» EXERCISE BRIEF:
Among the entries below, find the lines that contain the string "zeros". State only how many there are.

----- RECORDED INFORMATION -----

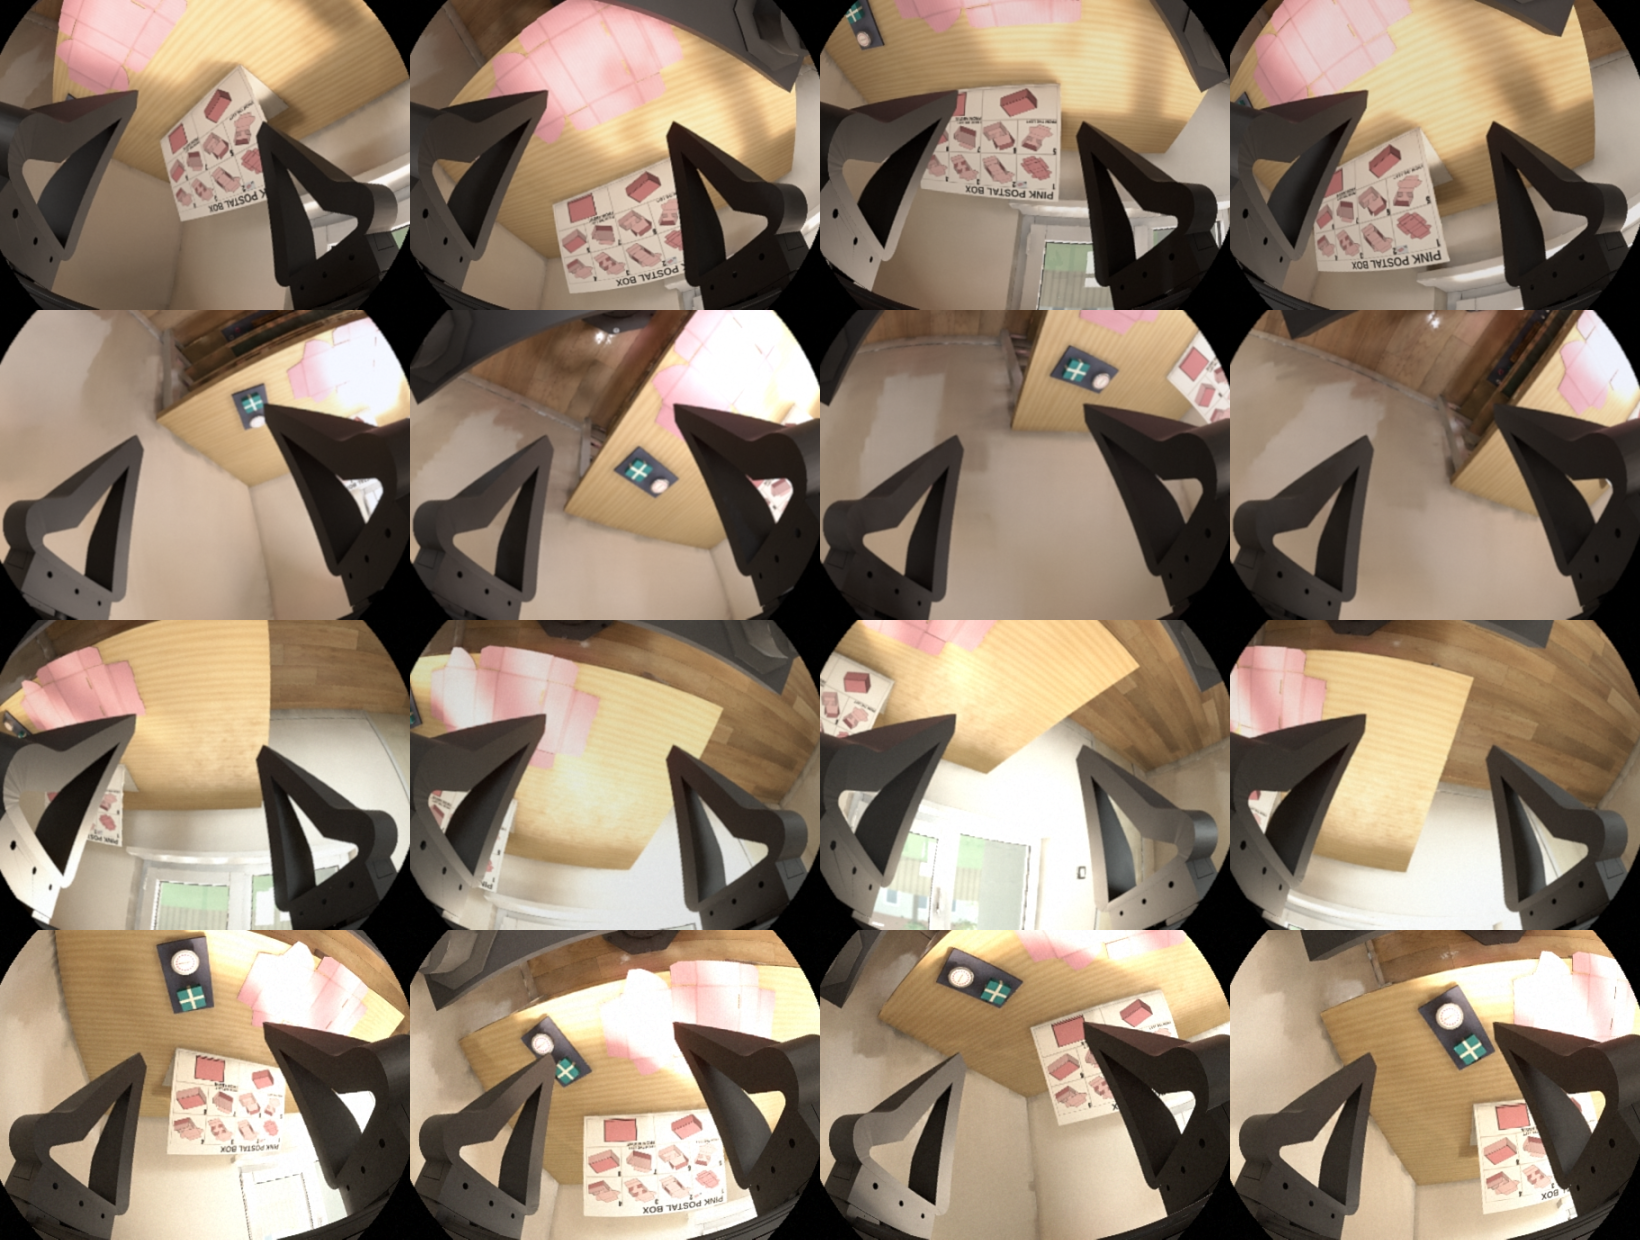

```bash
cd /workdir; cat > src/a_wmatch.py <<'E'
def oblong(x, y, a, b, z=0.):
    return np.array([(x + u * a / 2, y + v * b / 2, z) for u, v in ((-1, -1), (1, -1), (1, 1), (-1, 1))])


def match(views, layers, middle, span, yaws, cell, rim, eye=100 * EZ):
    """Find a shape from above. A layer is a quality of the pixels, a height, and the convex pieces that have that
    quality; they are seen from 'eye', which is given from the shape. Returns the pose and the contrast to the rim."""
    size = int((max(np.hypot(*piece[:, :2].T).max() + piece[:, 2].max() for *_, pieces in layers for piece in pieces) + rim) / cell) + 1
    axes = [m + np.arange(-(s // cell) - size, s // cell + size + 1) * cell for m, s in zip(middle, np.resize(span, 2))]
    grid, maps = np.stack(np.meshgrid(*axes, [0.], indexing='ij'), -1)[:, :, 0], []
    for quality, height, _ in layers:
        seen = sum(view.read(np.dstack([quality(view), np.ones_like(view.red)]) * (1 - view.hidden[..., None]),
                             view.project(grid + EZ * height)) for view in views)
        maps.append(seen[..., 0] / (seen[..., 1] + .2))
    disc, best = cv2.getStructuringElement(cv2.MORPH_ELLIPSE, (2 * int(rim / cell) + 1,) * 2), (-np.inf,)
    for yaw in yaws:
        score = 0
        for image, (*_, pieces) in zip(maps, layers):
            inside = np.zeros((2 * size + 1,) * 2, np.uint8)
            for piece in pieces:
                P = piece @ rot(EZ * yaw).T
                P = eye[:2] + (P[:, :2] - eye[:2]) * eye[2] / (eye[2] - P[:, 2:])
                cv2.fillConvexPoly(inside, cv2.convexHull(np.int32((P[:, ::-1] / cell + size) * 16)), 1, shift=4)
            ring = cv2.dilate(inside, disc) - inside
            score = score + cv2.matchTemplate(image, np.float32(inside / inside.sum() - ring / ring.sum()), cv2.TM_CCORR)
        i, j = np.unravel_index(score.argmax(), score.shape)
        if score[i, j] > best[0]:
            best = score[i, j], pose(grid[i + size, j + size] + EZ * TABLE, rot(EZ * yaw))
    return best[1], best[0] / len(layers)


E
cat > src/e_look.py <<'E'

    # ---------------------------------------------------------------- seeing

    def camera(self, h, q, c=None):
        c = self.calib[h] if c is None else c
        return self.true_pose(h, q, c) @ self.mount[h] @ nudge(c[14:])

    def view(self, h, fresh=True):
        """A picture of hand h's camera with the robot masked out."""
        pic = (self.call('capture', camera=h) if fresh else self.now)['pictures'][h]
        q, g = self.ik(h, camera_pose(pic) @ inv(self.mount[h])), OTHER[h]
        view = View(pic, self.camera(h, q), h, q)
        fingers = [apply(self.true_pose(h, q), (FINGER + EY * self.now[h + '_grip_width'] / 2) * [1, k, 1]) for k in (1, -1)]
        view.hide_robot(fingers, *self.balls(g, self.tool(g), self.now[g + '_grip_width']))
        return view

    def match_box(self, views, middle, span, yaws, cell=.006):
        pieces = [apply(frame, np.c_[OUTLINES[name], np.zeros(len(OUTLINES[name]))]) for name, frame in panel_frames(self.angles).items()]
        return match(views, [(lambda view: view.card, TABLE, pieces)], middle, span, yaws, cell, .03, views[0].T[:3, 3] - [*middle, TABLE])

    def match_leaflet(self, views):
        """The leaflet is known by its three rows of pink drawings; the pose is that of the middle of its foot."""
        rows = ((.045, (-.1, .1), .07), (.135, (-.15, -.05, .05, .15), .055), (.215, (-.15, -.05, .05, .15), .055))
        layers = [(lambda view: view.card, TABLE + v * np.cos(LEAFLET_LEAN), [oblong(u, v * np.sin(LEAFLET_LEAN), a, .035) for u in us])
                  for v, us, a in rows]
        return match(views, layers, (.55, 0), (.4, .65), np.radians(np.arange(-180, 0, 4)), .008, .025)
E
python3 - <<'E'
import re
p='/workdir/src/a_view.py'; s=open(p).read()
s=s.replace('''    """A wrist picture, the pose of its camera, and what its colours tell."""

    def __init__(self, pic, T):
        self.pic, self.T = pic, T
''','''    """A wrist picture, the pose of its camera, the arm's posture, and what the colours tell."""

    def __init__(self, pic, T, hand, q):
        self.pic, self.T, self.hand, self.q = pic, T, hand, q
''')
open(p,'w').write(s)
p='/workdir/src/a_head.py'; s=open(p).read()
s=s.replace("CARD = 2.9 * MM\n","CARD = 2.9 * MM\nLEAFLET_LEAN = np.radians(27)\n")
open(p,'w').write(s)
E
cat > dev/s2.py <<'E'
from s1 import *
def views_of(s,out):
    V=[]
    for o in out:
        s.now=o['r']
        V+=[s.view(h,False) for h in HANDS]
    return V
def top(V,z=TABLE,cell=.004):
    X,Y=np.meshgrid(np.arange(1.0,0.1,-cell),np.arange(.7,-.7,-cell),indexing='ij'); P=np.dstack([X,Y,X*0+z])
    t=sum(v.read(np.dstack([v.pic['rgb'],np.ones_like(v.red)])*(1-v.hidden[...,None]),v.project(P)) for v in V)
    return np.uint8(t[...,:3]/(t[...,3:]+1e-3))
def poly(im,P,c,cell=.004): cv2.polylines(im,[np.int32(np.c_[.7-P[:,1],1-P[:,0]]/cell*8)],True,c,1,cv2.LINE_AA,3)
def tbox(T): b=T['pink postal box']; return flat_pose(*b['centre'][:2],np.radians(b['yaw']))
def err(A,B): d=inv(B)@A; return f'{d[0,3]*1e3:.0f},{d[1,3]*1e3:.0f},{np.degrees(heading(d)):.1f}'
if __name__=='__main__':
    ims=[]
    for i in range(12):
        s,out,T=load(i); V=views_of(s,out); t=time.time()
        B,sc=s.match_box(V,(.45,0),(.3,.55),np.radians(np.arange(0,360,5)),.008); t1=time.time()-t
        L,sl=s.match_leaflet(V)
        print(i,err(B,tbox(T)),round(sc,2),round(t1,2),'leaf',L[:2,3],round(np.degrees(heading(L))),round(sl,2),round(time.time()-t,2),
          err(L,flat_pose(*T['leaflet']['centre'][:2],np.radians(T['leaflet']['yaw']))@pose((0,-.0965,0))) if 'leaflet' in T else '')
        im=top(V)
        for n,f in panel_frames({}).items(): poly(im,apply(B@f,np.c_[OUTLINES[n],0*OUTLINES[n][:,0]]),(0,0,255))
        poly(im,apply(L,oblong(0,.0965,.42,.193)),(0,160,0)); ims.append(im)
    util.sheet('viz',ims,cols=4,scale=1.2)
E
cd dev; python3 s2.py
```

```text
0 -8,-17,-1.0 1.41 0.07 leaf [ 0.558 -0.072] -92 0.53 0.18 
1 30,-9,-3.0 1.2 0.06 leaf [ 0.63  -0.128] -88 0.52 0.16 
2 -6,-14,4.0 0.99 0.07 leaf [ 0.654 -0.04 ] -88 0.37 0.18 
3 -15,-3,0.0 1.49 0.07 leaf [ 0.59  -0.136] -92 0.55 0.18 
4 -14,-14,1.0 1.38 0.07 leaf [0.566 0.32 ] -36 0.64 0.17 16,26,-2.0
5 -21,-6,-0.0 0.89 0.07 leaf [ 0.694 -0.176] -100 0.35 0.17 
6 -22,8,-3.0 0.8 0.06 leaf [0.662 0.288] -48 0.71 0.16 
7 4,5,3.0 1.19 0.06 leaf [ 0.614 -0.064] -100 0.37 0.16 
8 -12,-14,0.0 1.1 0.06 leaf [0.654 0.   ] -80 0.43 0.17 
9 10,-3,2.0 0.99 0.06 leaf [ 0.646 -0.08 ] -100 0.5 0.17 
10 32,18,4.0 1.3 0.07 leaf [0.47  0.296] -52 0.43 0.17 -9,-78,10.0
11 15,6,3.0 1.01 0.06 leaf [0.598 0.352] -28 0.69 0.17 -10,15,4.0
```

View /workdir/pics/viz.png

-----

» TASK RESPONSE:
2